Par ailleurs, plusieurs engagements pris par le Sénégal sont essentiels pour renforcer l’efficacité de la lutte contre la malnutrition. Il s’agit notamment de :

  • Assurer la couverture en actions essentielles de nutrition d’au moins 80 % des enfants de moins de 5 ans et les femmes enceintes/allaitantes. L’indicateur de cet engagement inclue le pourcentage d’enfants de moins de 5 ans bénéficiant de services nutritionnels essentiels tels que le dépistage et l’admission au programme de prise en charge de la malnutrition aiguë. Cet engagement permettrait au Sénégal de mettre l’accent sur l’extension des services nutritionnels, en particulier le dépistage et le traitement de la malnutrition aiguë. Cet objectif s’aligne avec la quatrième action de Helen Keller International, qui vise à renforcer les services communautaires de nutrition en mettant l’accent sur la PECMAS_com (Prise en charge de la malnutrition aiguë sévère au niveau communautaire).
  • Améliorer l’environnement alimentaire pour garantir un accès équitable et durable à des régimes alimentaires sains, diversifiés et nutritifs d’ici 2030. Cet engagement repose sur un indicateur tel que le nombre de textes législatifs et réglementaires adoptés pour favoriser un environnement alimentaire sain (objectif de 6 textes d’ici 2030). Cette action serait particulièrement bénéfique pour protéger l’alimentation des nourrissons et jeunes enfants, et elle correspond à la troisième action clé de Helen Keller Intl, qui milite pour une alimentation complémentaire optimale.
  • Assurer le financement des plans d’action nutrition dans les secteurs concernés à hauteur d’au moins 70 % d’ici 2030, en mettant l’accent sur la mobilisation de ressources pour l’achat de produits nutritionnels essentiels tels que l’ATPE, la vitamine A, et d’autres produits critiques. Cet engagement est d’une importance capitale car sans produits disponibles, il n’y a pas de programme efficace. Il est donc essentiel que les financements soient non seulement alloués à la mise en œuvre des programmes mais aussi à l’approvisionnement en produits nutritionnels vitaux.

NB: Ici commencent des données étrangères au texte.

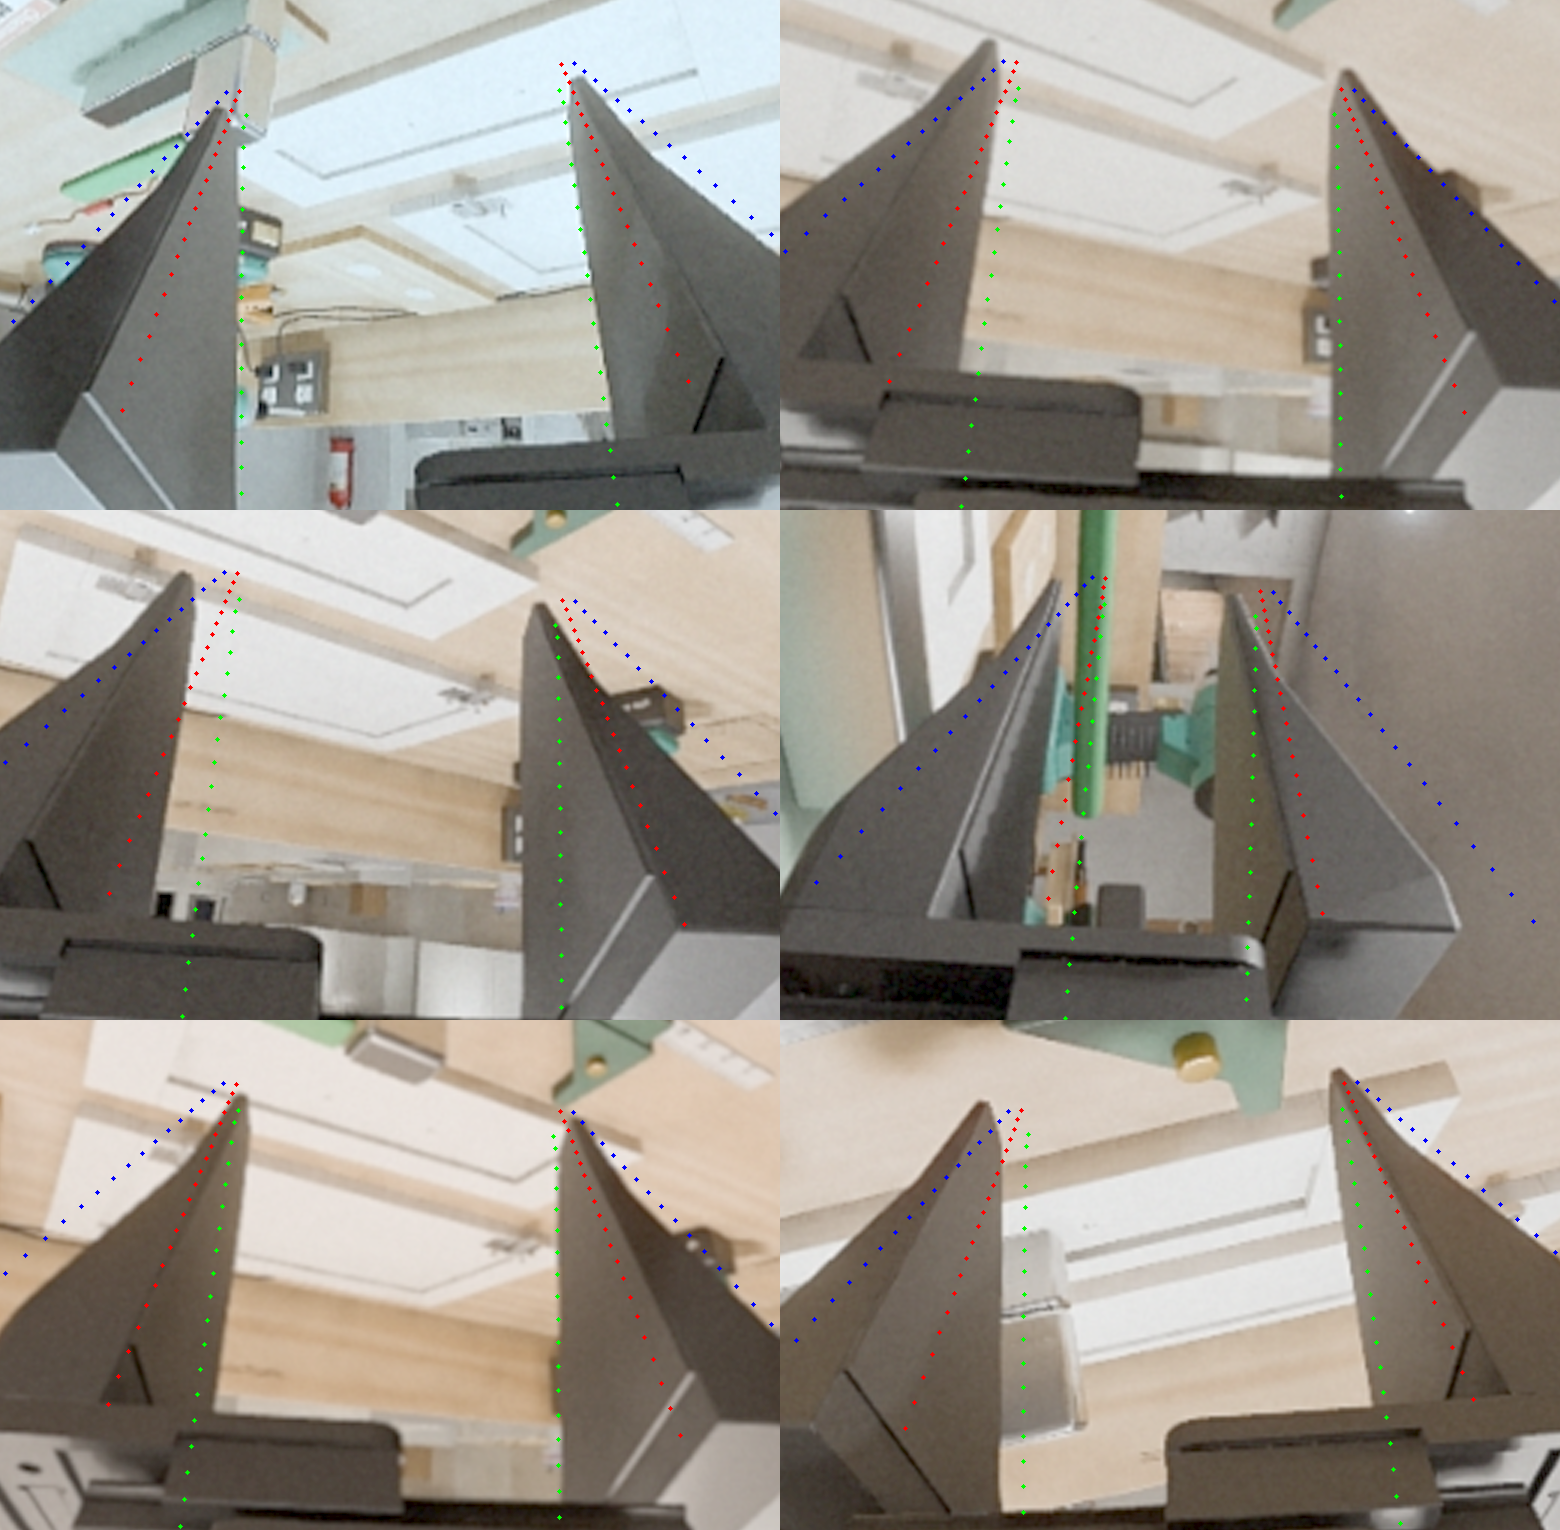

Ces engagements sont des leviers puissants pour renforcer l’efficacité de la lutte contre la malnutrition et assurer une approche systémique et durable. Ils visent à consolider les actions déjà mises en place et à créer un environnement propice pour combattre la malnutrition de manière inclusive et durable.

 

NB : Les opinions exprimées dans cette interview ne reflètent pas nécessairement les positions de Focus 2030.